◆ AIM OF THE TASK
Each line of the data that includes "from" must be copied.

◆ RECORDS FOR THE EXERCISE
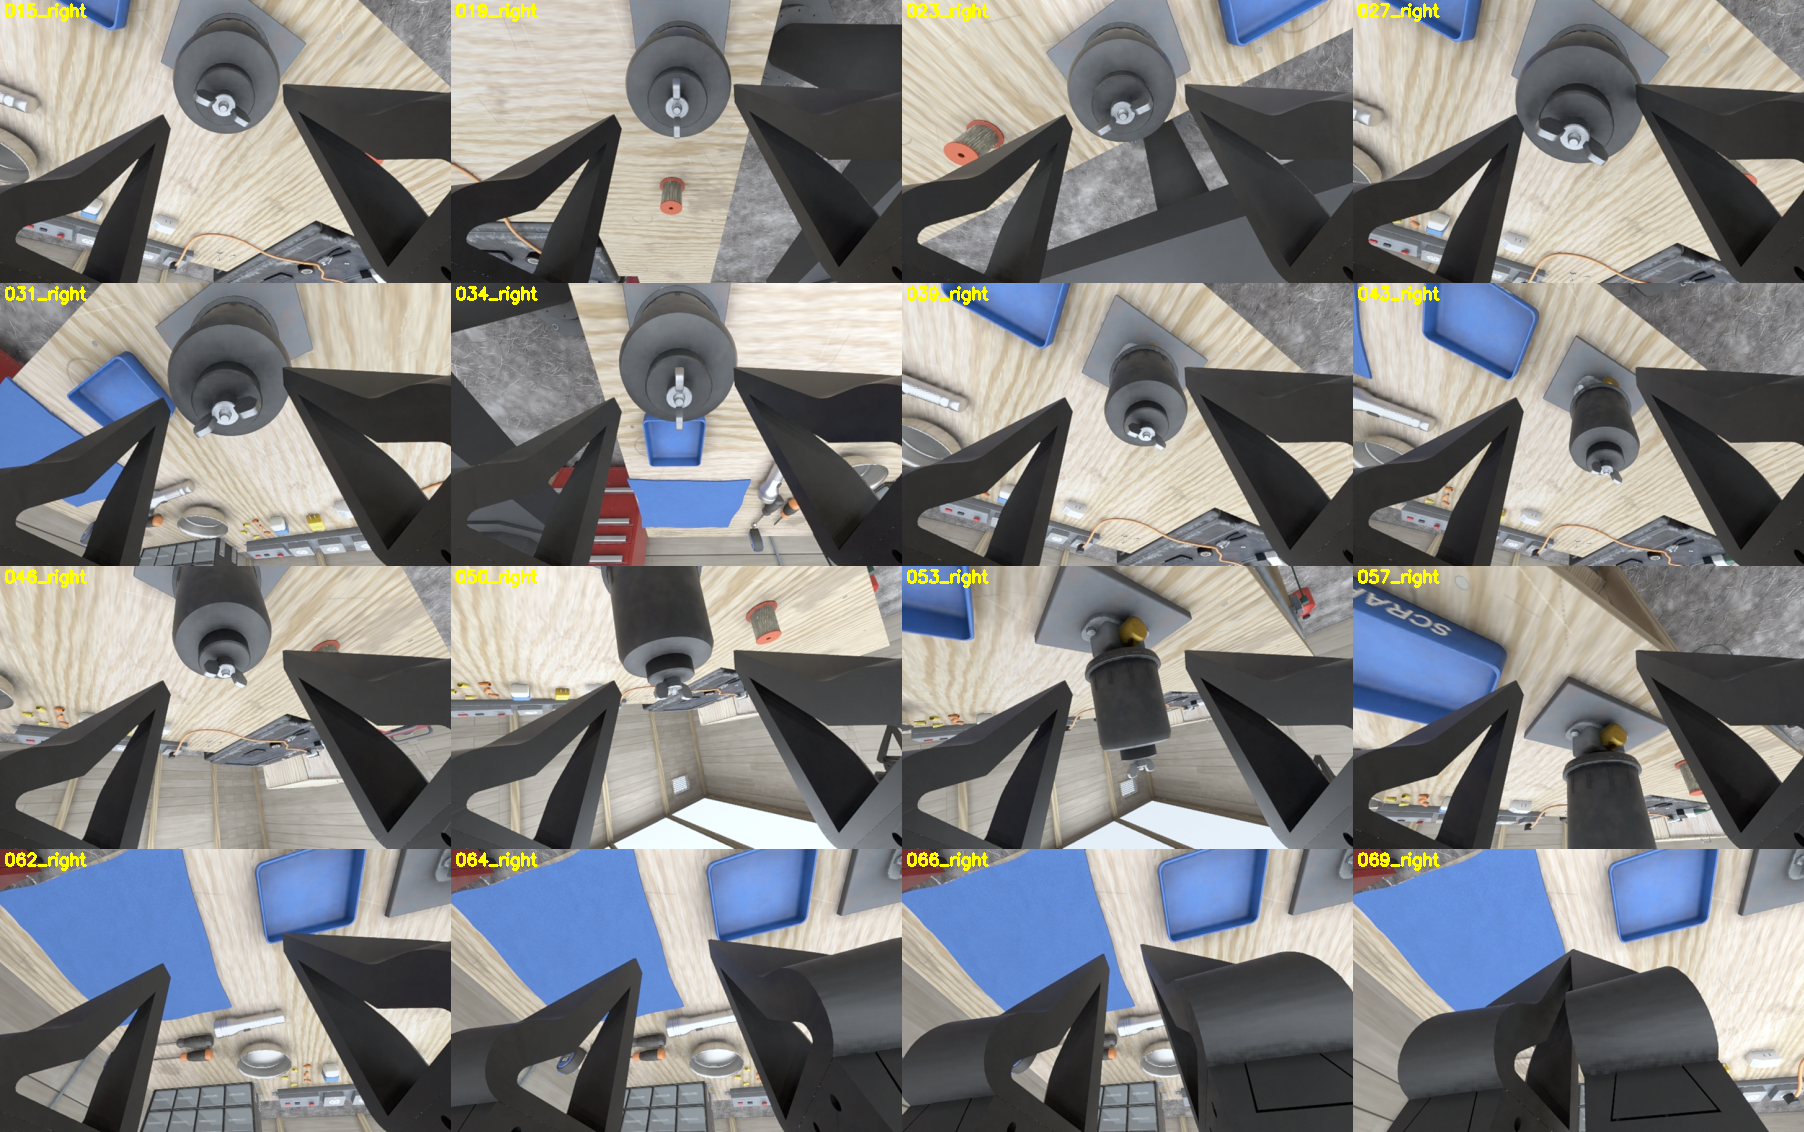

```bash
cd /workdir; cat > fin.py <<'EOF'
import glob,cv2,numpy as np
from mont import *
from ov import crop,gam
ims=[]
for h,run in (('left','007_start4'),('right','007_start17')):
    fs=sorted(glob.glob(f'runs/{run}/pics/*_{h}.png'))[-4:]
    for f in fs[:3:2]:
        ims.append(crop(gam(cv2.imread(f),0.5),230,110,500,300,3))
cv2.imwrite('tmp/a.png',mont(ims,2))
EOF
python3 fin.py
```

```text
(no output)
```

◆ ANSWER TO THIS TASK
from mont import *
from ov import crop,gam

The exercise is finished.